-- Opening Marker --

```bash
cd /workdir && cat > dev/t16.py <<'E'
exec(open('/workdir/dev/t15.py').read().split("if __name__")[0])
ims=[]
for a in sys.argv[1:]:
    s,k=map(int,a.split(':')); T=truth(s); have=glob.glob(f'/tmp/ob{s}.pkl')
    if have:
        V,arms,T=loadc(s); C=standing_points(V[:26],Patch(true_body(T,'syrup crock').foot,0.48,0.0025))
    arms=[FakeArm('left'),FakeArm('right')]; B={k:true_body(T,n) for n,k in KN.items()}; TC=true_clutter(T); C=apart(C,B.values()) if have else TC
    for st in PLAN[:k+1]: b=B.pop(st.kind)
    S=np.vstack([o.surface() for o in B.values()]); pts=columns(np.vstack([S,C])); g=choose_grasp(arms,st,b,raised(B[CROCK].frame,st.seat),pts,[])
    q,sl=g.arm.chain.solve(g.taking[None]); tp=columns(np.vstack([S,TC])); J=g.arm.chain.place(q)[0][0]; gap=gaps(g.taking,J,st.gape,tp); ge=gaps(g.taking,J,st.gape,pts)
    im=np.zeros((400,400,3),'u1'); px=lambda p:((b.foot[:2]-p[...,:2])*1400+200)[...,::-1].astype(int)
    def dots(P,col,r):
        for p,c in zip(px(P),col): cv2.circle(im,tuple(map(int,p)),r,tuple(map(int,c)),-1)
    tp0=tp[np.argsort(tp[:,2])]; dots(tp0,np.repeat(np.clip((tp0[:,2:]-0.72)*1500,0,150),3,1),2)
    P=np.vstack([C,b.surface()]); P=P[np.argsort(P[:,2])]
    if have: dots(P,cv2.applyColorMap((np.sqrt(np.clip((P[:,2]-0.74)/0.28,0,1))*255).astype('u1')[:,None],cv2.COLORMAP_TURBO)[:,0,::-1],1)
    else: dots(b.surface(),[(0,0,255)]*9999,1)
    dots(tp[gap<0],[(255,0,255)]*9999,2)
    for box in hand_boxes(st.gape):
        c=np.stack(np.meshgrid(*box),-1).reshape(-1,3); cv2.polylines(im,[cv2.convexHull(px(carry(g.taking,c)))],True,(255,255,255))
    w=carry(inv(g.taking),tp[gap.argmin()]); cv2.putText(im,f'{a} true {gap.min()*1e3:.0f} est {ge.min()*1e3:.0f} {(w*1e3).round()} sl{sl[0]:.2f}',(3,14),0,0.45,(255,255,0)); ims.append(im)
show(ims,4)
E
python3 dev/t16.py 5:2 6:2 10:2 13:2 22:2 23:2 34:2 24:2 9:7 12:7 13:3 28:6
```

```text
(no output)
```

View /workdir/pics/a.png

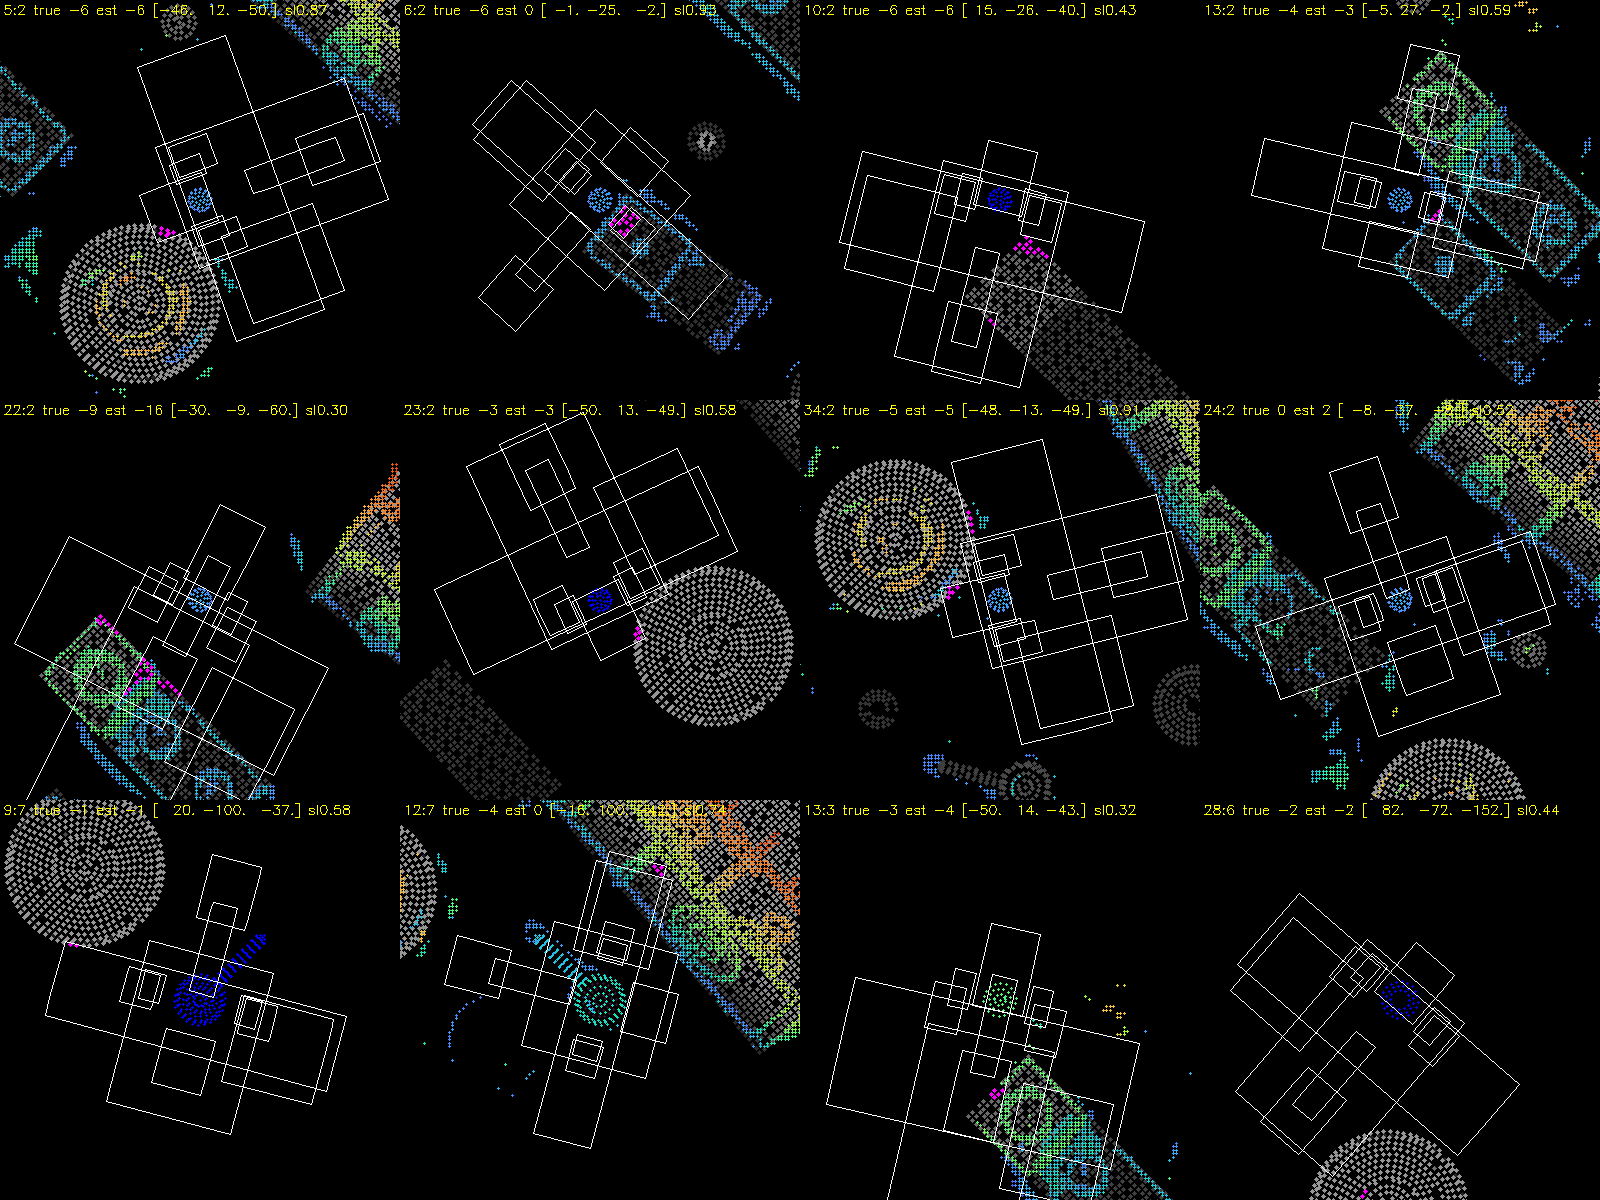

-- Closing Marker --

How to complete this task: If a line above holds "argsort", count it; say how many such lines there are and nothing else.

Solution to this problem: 2